En janvier dernier, le média Accropolis mettait en parallèle, via l’outil Tweetdeck, les feeds correspondant à six bulles de filtres différentes, basées sur l’orientation politique.
Voir l'actu à travers différentes bulles de filtre ? C'est possible !
— Λccropolis (@jeanmassiet) (@Accropolis) January 19, 2020
On a créé 6 colonnes pour représenter les différentes timelines des sympathisant de
– la gauche révolutionnaire
– la gauche
– la social démocratie
– le centre-droit
– la droite droite
– l'extrême droite. pic.twitter.com/bSYw2QUSDR
Le résultat est sans équivoque quant aux contenus remontant dans les fils d’actualité et auxquels les internautes se retrouvent exposés. De quoi alimenter et polariser des systèmes de croyances. Déjà, quelques années plus tôt, le Wall Street Journal avait mis au point un outil permettant de comparer deux fils Facebook : celui d’un.e pro-démocrate et celui d’un.e pro-républicain.e. Là encore, l’exercice est saisissant. Chaque internaute semble être tenu.e à l’écart de contenus, qu’il s’agisse de posts d’utilisateur.rices ou d’articles de médias, qui entrent en conflit avec son système de valeurs.
Et alors, quel est le problème ?
Pour qui souhaite se prémunir des pièges de la pensée unique, ces deux expériences montrent la nécessité d’élargir sa vision du monde, y compris digitale, quand Internet est bien souvent décrit comme le chantre de la liberté d’expression et d’information. Cela dit, nous procédons sensiblement à la façon de ces algorithmes dans la vraie vie ! Se confronter à d’autres manières de penser, croiser les opinions et les sources, multiplier les avis documentés : voilà une manière sûre de conserver un esprit libre. Mais pas uniquement. Un moyen, également, de déjouer les fake news. Lors d’un entretien accordé à COM-ENT en février dernier, le docteur en neurosciences Albert Moukheiber soulignait la nécessité d’apporter au phénomène une réponse de nature collective, dépassant la polarisation et l’entre-soi : “les fake news auxquelles je peux croire sont sûrement très différentes des fake news auxquelles vous allez croire.
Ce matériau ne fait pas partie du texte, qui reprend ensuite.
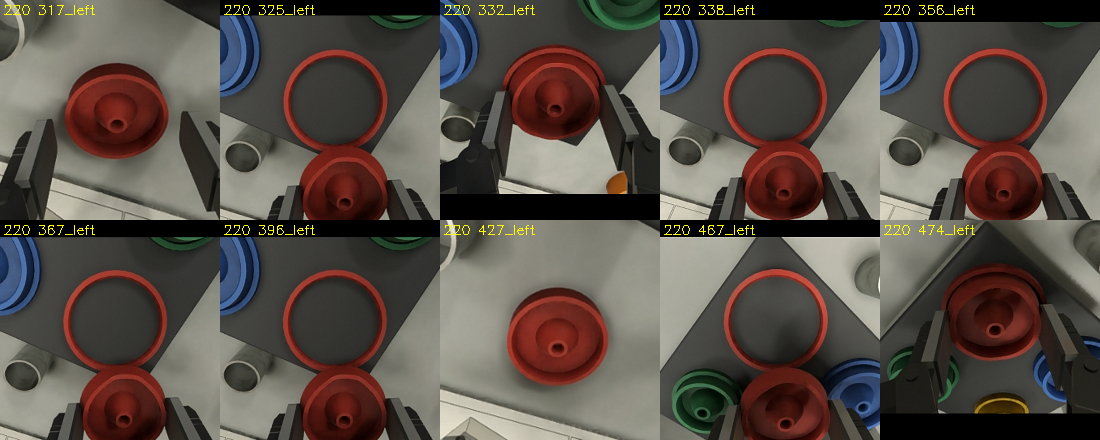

En apprenant à nous faire confiance, nous pouvons être les garde-fous les uns des autres. Une personne peut être la vigilance d’une personne sur un sujet, et réciproquement, ce n’est pas juste un travail individuel”. Face à des technologies de plus en plus poussées, telles que les deep fakes, il est de notre intérêt de croiser les sources, de se frotter à des points de vue différents pour éprouver la solidité et le bien-fondé de nos croyances.
Une responsabilité conjointe
Si les bulles de filtres sont en partie le fruit des technologies issues du web, il s’agit toutefois de nuancer leur rôle. Des mécanismes d’ordre psychologique sont aussi à l’œuvre et contribuent largement au phénomène : l’attirance naturelle pour (ce) qui nous est semblable et les chambres d’écho, notamment. Si plus de transparence sur la manière dont les algorithmes filtrent les préférences et la possibilité de désactiver ce filtrage sont souhaitables, il est évident que nous en sommes en partie responsables de l’uniformisation de nos flux, en reportant notre attention, et ce dès le début, sur des informations principalement conformes à nos opinions. Qu’il s’agisse de la fenêtre de son ordinateur ou de la réalité, il est encore temps pour nous de considérer chaque problématique par l’autre bout de la lorgnette. De même, les algorithmes, au moment de leur conception, pourraient être pensés pour pousser des contenus qui soient le reflet de la diversité.